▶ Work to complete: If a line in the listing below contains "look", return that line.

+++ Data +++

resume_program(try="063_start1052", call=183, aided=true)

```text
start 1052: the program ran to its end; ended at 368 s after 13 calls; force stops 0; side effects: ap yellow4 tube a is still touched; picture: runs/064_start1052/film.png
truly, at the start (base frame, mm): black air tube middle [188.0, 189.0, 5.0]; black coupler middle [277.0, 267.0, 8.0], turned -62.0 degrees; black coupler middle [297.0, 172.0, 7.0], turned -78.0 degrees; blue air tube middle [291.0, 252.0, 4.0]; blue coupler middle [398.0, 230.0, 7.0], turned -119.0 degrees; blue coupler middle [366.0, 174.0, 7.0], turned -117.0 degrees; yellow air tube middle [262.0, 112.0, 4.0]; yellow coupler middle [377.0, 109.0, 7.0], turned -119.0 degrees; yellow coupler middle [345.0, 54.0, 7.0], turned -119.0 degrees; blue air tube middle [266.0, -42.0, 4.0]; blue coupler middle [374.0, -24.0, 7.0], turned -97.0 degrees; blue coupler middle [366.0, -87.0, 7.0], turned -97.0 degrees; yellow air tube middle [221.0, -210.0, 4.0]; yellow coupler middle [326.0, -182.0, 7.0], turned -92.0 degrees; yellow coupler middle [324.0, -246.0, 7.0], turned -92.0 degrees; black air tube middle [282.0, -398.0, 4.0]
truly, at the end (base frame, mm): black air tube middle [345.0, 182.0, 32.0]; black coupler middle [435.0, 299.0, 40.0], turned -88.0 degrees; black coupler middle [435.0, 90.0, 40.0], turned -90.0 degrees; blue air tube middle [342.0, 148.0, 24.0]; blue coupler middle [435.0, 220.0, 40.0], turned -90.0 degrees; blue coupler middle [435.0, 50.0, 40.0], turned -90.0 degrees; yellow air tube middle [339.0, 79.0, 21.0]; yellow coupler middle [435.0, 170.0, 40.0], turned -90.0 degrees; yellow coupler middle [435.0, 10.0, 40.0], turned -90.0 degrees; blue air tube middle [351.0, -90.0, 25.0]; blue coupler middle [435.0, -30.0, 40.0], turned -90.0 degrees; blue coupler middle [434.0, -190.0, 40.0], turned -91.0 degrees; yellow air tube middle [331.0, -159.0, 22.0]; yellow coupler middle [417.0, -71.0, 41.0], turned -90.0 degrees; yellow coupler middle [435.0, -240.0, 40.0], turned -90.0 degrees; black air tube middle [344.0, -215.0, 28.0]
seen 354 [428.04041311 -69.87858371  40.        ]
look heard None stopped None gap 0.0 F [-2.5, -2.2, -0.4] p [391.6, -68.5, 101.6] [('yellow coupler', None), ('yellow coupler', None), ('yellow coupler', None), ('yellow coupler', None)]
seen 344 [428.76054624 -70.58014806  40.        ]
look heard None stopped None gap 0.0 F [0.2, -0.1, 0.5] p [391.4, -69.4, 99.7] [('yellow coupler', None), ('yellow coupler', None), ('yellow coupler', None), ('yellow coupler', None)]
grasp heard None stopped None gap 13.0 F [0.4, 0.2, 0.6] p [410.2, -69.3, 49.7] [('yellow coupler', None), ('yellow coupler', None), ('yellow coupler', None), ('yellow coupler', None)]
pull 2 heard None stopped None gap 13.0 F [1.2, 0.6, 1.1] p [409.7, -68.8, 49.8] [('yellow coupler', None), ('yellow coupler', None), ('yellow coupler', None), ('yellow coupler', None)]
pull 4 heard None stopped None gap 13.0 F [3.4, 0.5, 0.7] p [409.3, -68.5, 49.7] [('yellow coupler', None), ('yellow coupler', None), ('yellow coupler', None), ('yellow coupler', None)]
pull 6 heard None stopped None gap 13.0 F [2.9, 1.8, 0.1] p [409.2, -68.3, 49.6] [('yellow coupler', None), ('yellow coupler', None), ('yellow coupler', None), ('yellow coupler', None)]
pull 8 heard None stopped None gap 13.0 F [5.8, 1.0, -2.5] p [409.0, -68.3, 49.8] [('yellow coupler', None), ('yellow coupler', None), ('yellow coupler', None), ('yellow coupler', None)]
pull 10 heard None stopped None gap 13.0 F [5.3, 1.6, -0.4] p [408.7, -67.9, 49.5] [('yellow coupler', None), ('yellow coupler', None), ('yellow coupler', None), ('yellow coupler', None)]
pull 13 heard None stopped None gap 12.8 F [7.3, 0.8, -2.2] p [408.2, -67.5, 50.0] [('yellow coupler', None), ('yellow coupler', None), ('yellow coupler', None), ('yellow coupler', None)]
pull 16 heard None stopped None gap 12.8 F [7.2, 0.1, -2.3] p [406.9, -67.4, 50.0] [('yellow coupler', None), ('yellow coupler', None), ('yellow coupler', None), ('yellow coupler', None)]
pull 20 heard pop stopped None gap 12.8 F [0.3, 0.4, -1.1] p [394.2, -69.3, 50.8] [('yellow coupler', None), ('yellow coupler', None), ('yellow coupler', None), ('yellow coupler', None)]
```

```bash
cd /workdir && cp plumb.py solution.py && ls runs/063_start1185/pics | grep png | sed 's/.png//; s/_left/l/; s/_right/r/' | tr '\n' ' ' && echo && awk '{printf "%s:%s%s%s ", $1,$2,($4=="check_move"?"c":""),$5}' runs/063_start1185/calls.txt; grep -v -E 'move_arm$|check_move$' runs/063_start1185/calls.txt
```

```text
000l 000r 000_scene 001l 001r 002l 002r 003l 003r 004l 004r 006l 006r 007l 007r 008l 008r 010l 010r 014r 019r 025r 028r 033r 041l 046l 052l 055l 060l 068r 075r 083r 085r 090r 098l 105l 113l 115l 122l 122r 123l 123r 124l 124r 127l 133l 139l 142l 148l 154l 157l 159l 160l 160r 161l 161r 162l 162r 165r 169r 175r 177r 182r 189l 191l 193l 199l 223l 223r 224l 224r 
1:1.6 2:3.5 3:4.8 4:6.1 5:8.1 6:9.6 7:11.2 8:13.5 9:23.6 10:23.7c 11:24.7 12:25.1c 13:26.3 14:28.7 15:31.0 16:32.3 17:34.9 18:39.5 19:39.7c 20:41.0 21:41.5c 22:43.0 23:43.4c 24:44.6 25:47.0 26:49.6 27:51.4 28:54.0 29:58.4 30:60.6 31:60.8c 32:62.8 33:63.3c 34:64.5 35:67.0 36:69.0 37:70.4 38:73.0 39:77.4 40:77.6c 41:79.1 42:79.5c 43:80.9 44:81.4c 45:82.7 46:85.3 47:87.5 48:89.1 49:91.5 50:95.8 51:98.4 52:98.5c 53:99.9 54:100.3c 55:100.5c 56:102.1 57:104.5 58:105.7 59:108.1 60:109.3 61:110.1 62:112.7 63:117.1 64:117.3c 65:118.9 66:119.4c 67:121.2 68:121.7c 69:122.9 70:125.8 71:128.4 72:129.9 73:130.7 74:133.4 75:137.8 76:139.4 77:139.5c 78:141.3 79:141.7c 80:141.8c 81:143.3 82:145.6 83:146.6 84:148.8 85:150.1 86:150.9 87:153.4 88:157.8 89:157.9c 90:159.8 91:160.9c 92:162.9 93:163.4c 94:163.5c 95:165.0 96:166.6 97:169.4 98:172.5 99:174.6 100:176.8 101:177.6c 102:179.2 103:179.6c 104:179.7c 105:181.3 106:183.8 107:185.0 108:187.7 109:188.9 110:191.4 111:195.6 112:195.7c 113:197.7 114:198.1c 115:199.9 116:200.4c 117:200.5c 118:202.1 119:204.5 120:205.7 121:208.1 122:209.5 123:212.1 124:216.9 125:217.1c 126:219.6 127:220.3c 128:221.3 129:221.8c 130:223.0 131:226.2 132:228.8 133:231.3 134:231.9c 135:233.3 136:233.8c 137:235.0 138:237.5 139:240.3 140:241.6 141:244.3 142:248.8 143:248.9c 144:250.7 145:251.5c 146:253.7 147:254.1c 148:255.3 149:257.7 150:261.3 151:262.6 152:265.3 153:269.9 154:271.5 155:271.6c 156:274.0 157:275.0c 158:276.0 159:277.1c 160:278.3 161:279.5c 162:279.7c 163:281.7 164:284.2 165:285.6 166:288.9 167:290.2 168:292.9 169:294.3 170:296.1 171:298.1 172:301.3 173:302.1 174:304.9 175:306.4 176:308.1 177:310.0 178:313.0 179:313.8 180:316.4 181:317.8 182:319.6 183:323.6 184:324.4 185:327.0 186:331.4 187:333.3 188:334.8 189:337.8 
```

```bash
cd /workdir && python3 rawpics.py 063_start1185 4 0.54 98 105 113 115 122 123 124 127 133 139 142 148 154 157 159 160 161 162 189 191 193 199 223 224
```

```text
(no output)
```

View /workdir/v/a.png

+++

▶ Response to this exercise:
look heard None stopped None gap 0.0 F [-2.5, -2.2, -0.4] p [391.6, -68.5, 101.6] [('yellow coupler', None), ('yellow coupler', None), ('yellow coupler', None), ('yellow coupler', None)]
look heard None stopped None gap 0.0 F [0.2, -0.1, 0.5] p [391.4, -69.4, 99.7] [('yellow coupler', None), ('yellow coupler', None), ('yellow coupler', None), ('yellow coupler', None)]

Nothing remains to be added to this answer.